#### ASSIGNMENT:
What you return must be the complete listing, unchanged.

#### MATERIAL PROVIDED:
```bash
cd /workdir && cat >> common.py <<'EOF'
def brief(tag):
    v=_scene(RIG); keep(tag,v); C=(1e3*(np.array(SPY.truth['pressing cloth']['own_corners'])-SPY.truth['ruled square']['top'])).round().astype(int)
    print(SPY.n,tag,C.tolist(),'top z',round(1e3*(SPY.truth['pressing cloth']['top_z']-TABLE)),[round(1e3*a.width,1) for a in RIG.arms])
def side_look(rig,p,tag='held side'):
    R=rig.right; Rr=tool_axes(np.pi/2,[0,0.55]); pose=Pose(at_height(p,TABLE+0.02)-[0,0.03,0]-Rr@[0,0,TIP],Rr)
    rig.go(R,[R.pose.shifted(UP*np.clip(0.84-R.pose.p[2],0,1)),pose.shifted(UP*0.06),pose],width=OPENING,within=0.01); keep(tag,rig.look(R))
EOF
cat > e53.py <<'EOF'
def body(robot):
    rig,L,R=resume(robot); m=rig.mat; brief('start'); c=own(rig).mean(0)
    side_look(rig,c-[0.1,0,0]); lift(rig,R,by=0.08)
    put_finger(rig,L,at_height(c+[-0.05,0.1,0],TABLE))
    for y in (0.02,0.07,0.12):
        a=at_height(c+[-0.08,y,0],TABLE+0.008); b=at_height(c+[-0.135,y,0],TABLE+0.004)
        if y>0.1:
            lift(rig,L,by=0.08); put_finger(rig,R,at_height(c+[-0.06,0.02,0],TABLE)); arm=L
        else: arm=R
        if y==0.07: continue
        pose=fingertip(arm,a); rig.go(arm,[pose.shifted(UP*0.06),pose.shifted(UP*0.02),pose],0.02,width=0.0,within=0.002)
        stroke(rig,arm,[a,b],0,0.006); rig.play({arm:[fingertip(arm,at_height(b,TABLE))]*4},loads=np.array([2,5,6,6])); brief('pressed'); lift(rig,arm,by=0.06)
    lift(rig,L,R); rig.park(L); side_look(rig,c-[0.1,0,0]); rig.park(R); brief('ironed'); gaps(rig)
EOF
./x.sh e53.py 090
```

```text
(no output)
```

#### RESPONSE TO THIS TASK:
```bash
cd /workdir && cat >> common.py <<'EOF'
def brief(tag):
    v=_scene(RIG); keep(tag,v); C=(1e3*(np.array(SPY.truth['pressing cloth']['own_corners'])-SPY.truth['ruled square']['top'])).round().astype(int)
    print(SPY.n,tag,C.tolist(),'top z',round(1e3*(SPY.truth['pressing cloth']['top_z']-TABLE)),[round(1e3*a.width,1) for a in RIG.arms])
def side_look(rig,p,tag='held side'):
    R=rig.right; Rr=tool_axes(np.pi/2,[0,0.55]); pose=Pose(at_height(p,TABLE+0.02)-[0,0.03,0]-Rr@[0,0,TIP],Rr)
    rig.go(R,[R.pose.shifted(UP*np.clip(0.84-R.pose.p[2],0,1)),pose.shifted(UP*0.06),pose],width=OPENING,within=0.01); keep(tag,rig.look(R))
EOF
cat > e53.py <<'EOF'
def body(robot):
    rig,L,R=resume(robot); m=rig.mat; brief('start'); c=own(rig).mean(0)
    side_look(rig,c-[0.1,0,0]); lift(rig,R,by=0.08)
    put_finger(rig,L,at_height(c+[-0.05,0.1,0],TABLE))
    for y in (0.02,0.07,0.12):
        a=at_height(c+[-0.08,y,0],TABLE+0.008); b=at_height(c+[-0.135,y,0],TABLE+0.004)
        if y>0.1:
            lift(rig,L,by=0.08); put_finger(rig,R,at_height(c+[-0.06,0.02,0],TABLE)); arm=L
        else: arm=R
        if y==0.07: continue
        pose=fingertip(arm,a); rig.go(arm,[pose.shifted(UP*0.06),pose.shifted(UP*0.02),pose],0.02,width=0.0,within=0.002)
        stroke(rig,arm,[a,b],0,0.006); rig.play({arm:[fingertip(arm,at_height(b,TABLE))]*4},loads=np.array([2,5,6,6])); brief('pressed'); lift(rig,arm,by=0.06)
    lift(rig,L,R); rig.park(L); side_look(rig,c-[0.1,0,0]); rig.park(R); brief('ironed'); gaps(rig)
EOF
./x.sh e53.py 090
```

```text
(no output)
```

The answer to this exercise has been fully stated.